Experiments that measure the time a gas takes to reach equilibrium If you take two ideal gases at different temperatures, and allow them to share energy through heat, they'll eventually reach a thermodynamic equilibrium state that has higher entropy than the original. The time evolution of that entropy increase is easy to predict, because we know the time evolution of $T$ and $U$ for each of the gases (assuming we have the necessary constants). This is OK.
Now take a system beyond the scope of thermodynamics. A single box containing a gas that is not in thermodynamic equilibrium (doesn't follow the Boltzman distribution). One would expect that gas to quickly thermalise, and reach said equilibrium. Entropy can still be defined using statistical mechanics, and the final state will have higher entropy than the initial state. 
I'm looking for quantitative experimental evidence of this effect.
Ideally, I'd like references measuring the time a gas takes to thermalise.
Obviously this time depends on many factors and is not always doable. I wasn't more specific because I don't want to be picky, I'm looking for any experiments that verify it.
 A: "The time a gas takes to reach equilibrium" isn't really well-defined -- and even trying to interpret it in terms of an average sense can be tricky: in particular, there may very well be states which never reach equilibrium (consider very carefully placed and aimed gas moleculres in a box).  As far as physics is concerned though, the Boltzmann equation is what's believed to govern the approach to equilibrium, but one must put in some assumed "collision term" to actually put it to use.
In terms of where your question may have been studied in current research, the issue of thermalization is obviously going to be a bigger issue in fields of physics when one is dealing with numbers of particles near the limits of validity of thermodynamics, so that's a sign that you might look for papers in the field of "cold atoms".  See for example this 2001 paper by the group of Alain Aspect which carefully measures a "thermalization time" $\tau_{th}$ which they define via a Boltzmann equation-inspired model inspired by a theory paper of Luiten et al.  These papers might be a good place to start to see how working physicists think about thermalization.

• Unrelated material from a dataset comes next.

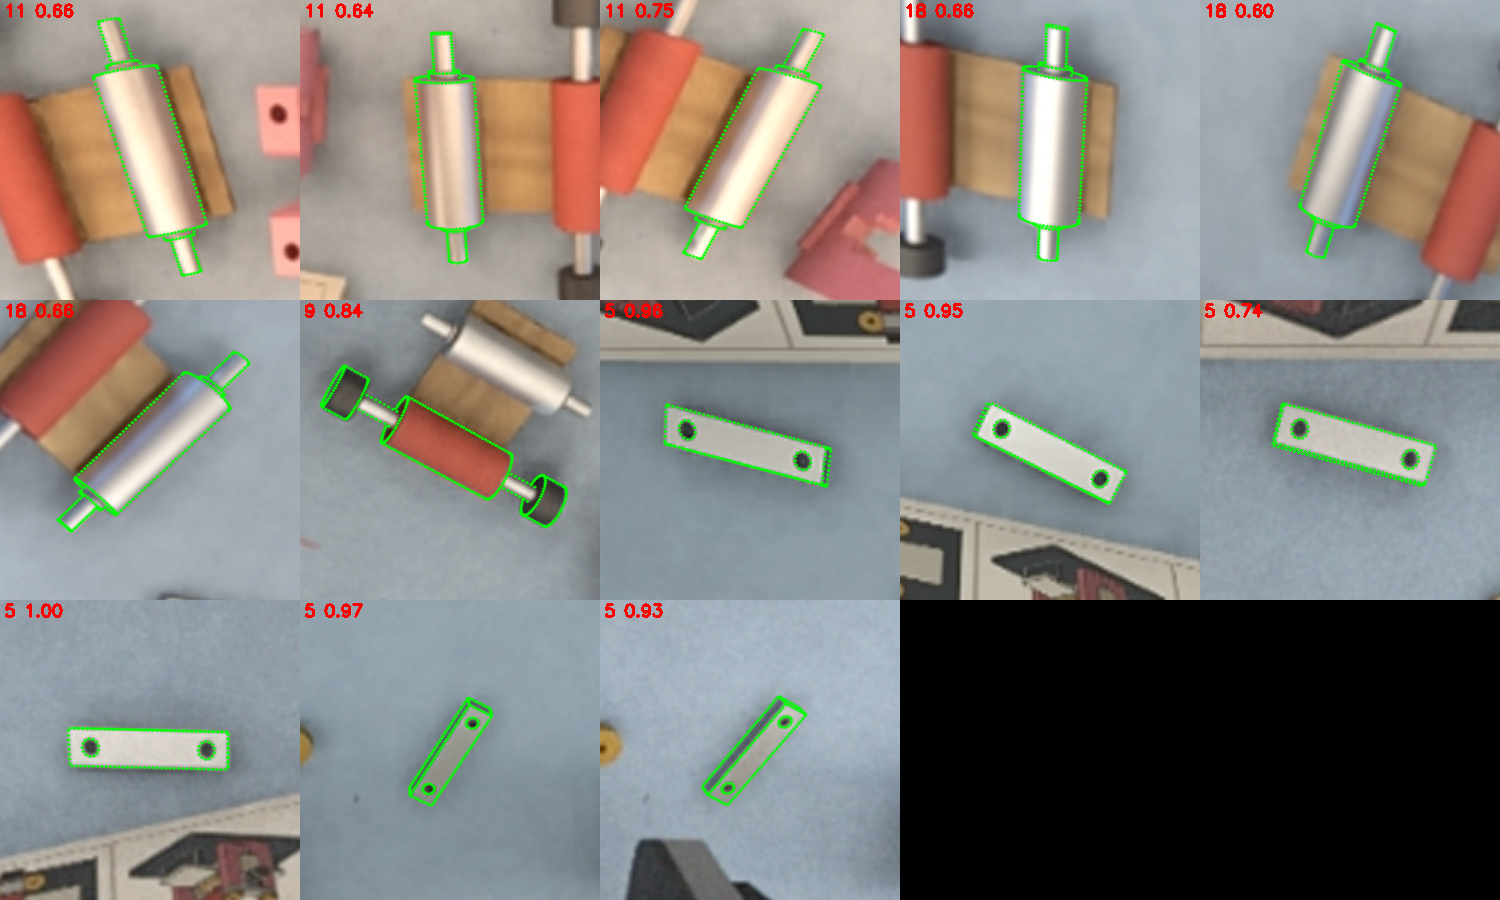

You frame your question in terms of "ideal gases" but as you'll notice from these papers, when you get down to numbers of particles and temperatures which are manageable directly in these experiments, quantum effects play a nontrivial role in the population dynamics.  (It's also worth giving some thought to the following: how can an ideal gas equilibrate if the particles are defined not to interact with each other?  Your answer will probably help you figure out better what exactly you're looking for.)
If you're more interested in what happens to a large number of "classical" particles and how they thermalize purely through collisions, this is fairly easy to simulate on the computer with molecular dynamics code, and then you can measure whatever you like with the computed particle trajectories.  Of course this isn't strictly a physical "experiment" but it is in my opinion a real test of the kinetic theory predictions all the same.
A: I unfortunately don't have too much time to continue to research this question.  I can give direction to you for your own research.  I was somewhat intrigued by the question because the thrust of it is to imply that macroscopic physical laws are somehow invalid. To your point, classical laws do somewhat breakdown in the quantum regime do to phenomenon such as Bose-Einstein condensates:
//cua.mit.edu/ketterle_group/popular_papers/physics%20today%20v2.pdf
Which is obviously an area of active research.
However, in general your question can be alternatively be understood as a test of diffusivity governed by the Arrhenius equation.  The Science and Engineering of Materials Second Edition by Donald Askelund, chapter 5 on the Atom Movement of Materials, discuss Arrehenius equation in the context of movement of defects and imperfections in materials.  In the context provided though, one would assume that the vacuum surrounding an initial lump of gas as being a material (no I do not prescribe to aether, but this is a convenient assumption). So the question then is one of what the activation energy is to cause the atoms to move into the vacuum vs the potential energy available for such a reaction.
A quick look for test of the Arrhenius equation will reveal some intersting results.
As you move further into this question you find discussion on reaction and diffusivity:
//www.scholarpedia.org/article/Reaction-diffusion_systems
There are multiple examples of diffusion theory underlying the processes used in several areas of technology.  So I'm not sure about the context and intent of your question.